Raton, NM — On a summer morning at the Enchanted Grounds Espresso Bar and Cafe in this quaint Northern New Mexico town, owner Katie Feldman greeted her usual eclectic blend of customers. The Raton police chief and a couple of officers stopped by, as did the head of the local biker’s club, a family of tourists and the Colfax County manager. Feldman’s father had worked there when it was a bar named the Silver Dollar; Feldman had studied at the coffee shop when she was in high school. She and her sister, Jessica Barfield, bought the business in April.

“A lot of people think I’m crazy for investing in Raton, but I think this is the perfect time,” said Feldman, 25, who returned to her small town after attending college. “I think Raton is about to explode and more people are going to invest here.”

She’s not the only one who believes this. In the last year, two other restaurants, an aviation training school, a yoga studio, a technical trades education center and a custom knife manufacturer have opened. A renovated historic hotel opened Oct. 28 across from the newly beautified train depot. A brewery is scheduled to open in 2017 in one of Raton’s many historic downtown buildings. A Domino’s Pizza is taking over a formerly boarded up and abandoned Kentucky Fried Chicken building. An organic food cooperative is in the works. Established businesses, like Pappas Sweet Shop Restaurant and Solano’s Boot and Western Wear, survived the economic upheavals of the last decade and are seeing an influx of new customers.

Raton is an unlikely site for an economic boom. The town enjoyed growth without a real bust for a century, driven by coal and, for a time, horseracing. The town was once surrounded by eight coalmines, which employed more than 2,000 men and boys at the turn of the century. The number of coal jobs declined as coal-fired steam engines switched to gas, and then disappeared in the late 1990s as the Eastern steel mills that once relied on the region’s high-quality coal moved overseas to China.

For many towns, the disappearance of mining has proved a death blow. But Raton’s officials and town leaders have an economic strategy that doesn’t rely on coal, oil or gas — or cannabis, the crop that’s boosted economies just across the border in Colorado. Today Raton is betting on a whole new type of economy, a mix of small manufacturing businesses, health care and specialty services, and hospitality for travelers. Raton may lack a college and expansive recreational facilities, but it has plenty of advantages: lots of water, high speed Internet, a major transportation corridor and cheap commercial real estate — all pluses for a town trying to attract new ventures.

Raton’s leaders also know what they don’t want: One or two big companies that would make the town dependent yet again on one primary source of revenue. “If we had 20 small manufacturers that each employed 20 to 30 people, that would equal the jobs lost when the mines closed,” said Ron Chavez, a Raton city commissioner.

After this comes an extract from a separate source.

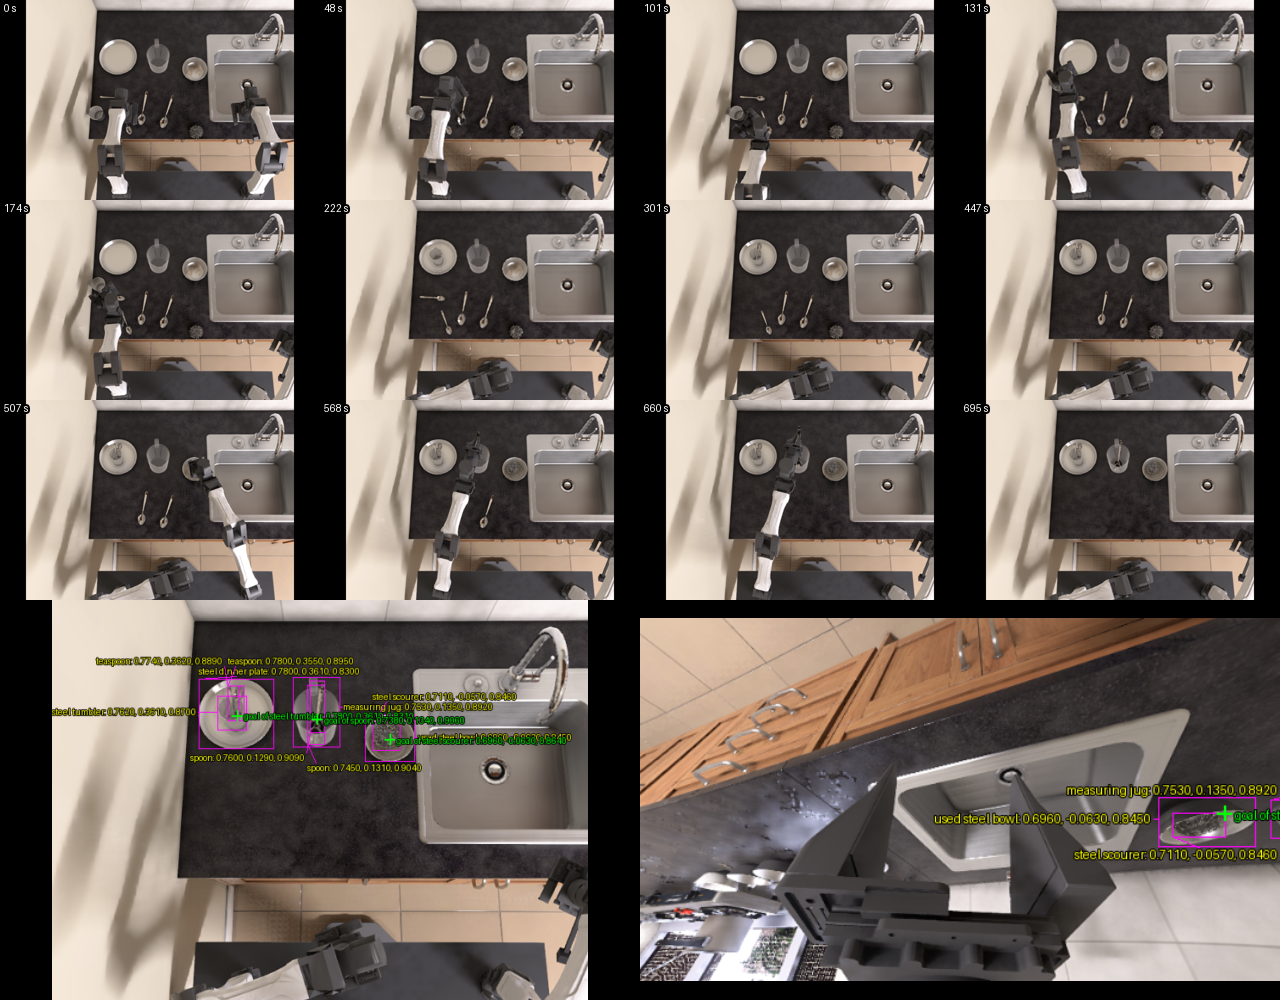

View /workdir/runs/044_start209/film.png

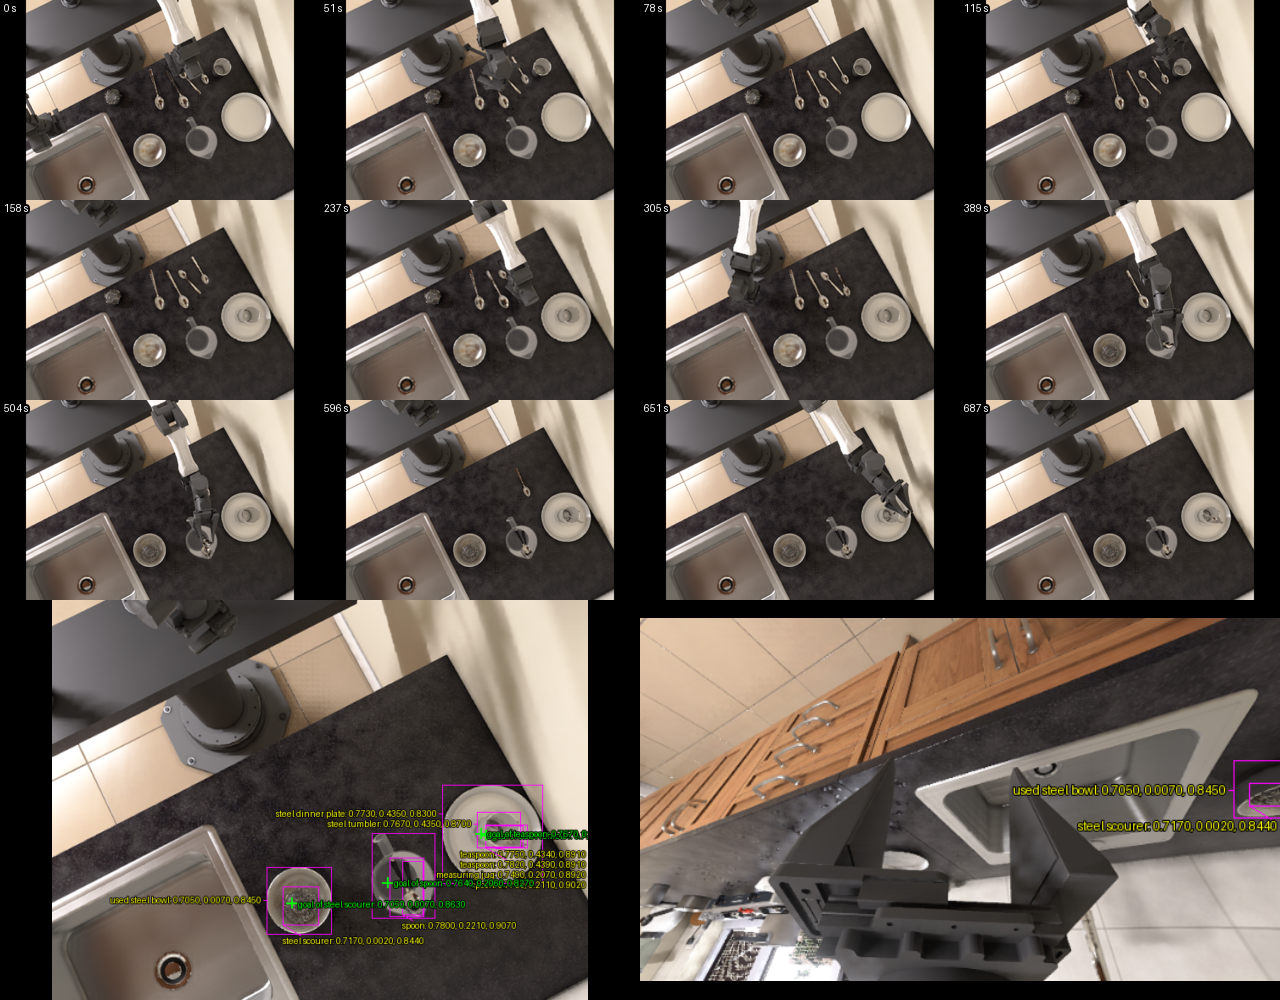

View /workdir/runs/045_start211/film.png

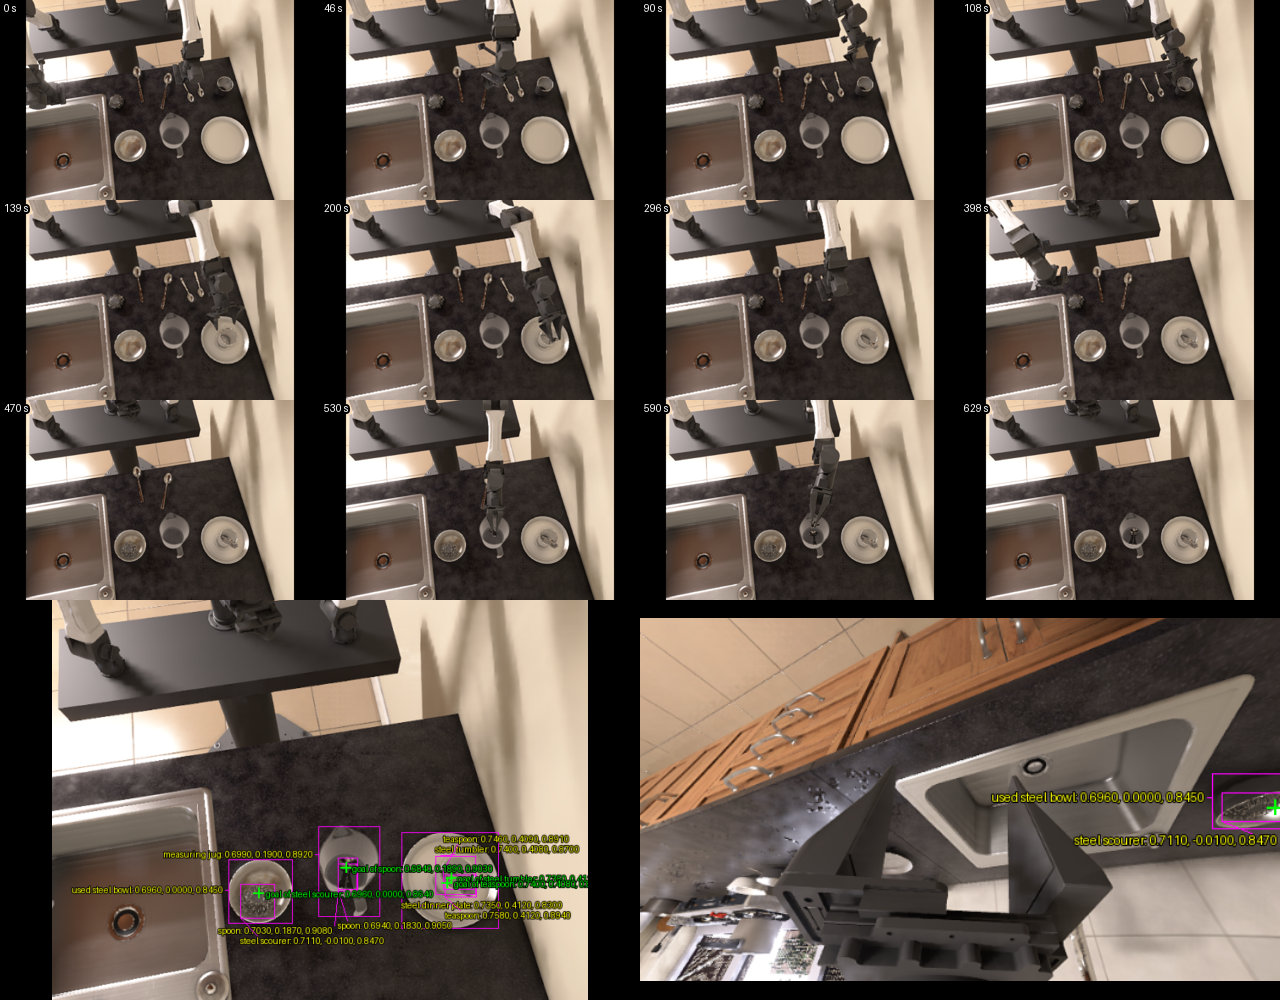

It’s too soon to know if Raton’s efforts will succeed in the long run. Like many rural communities, it still has a lot of boarded up buildings. But this small town’s calculated revitalization might hold lessons for New Mexico and other states that are enduring a sudden, painful decline in oil, gas and mining revenues. New Mexico’s lawmakers had to cut funding to all state agencies during a special session in early October to plug a $654 million budgetary gap due to a plunge in oil and gas revenues, from which the state derives a third of its general fund. On Oct. 26, state lawmakers learned that there was still a $100 million predicted deficit and no cash reserves.

“What you find is when you don’t diversify an economy in the good times, then when your commodity goes south, you take a big hit,” said Raton’s solid waste manager Jason Phillips. “You can wallow in it, but you can’t really change the course of fate. You’ve got to move forward.”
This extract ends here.